Master Class with Chris Hughes, Phillips Academy ’02 on Hannah Arendt’s “Responsibility and Judgment”

We have the great privilege today of Chris Hughes‘ visit to Andover.  Chris graduated from Phillips Academy in 2002.  He returns today to teach a master-class with me, to give the All School Meeting address, and to meet with various groups on campus.  The master class takes as its starting point a text: Hannah Arendt’s lecture entitled “Personal Responsibility Under Dictatorship,” published in the book “Responsibility and Judgment.”  In this lecture, delivered in 1964, Arendt responded to criticism of things she previously wrote about the trial of the Nazi leader Eichmann.  The students in the room today come from two classes, one in our Religion and Philosophy department (taught by Tom Hodgson) and one on bioethics (team-taught by Vincent Avery and Christine Marshall-Walker).

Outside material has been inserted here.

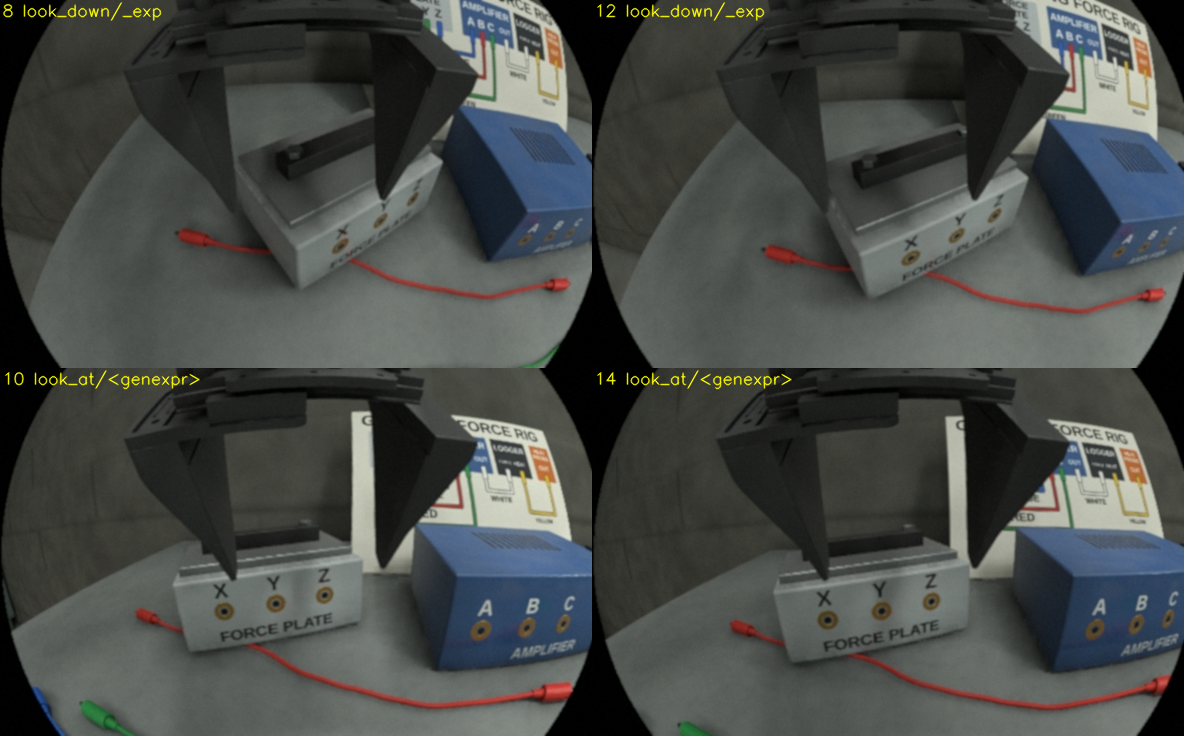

Chris starts the class by asking a student to read aloud a section from near the end of Arendt’s lecture: “The total moral collapse of respectable society during the Hitler regime may teach us that under such circumstances those who cherish values and hold fast to moral norms and standards are not reliable: we now know that moral norms and standards can be changed overnight, and that all that then will be left is the mere habit of holding fast to something.”  Chris asks the group if norms can be changed as quickly as table manners.

The class also focuses for most of the discussion on the role of non-participants in societies.  Arendt says that “the nonparticipants; called irresponsible by the majority, were the only ones who dared judge by themselves.”  Does opting-out of a society enable you to preserve your values?  What does it mean, in fact, to “opt out” of a society?  The class debates whether it is different to opt out of Nazi Germany; America during the McCarthy era; Apartheid South Africa (was Albie Sachs right that only a few hundred whites took any personal risk in resisting the Apartheid regime?); and today, in the “consumerist” society prevalent in most countries in Western Europe and North America, for instance.

Chris stresses the difficulty of total opting out: it is almost impossible not to be ensconced in a body politic.  It is extremely hard not to pay some taxes to support a system; to be, at a minimum, a bystander to important events in the lives of others; to have a voice in the society, whether in public or in private.

We explored the distinction between non-participation and non-obedience.  The students are not sold on the extent to which Arendt praises the non-participants, seeing non-obedience — more actively opposing a system — as essential to positive change.  The text splices the difference between “supporting” a regime and “obeying” it.  The exposure of this tension, which comes in at the end of the essay, may be the most important point.

One of our core jobs as teachers at Phillips Academy, as stated in our school’s constitution from 1778, is to help develop not just the minds but also the morals of the students in our care.  Conversations, such as the one led by Chris today and others led by our faculty on every day on campus, are essential aspects of this kind of an education.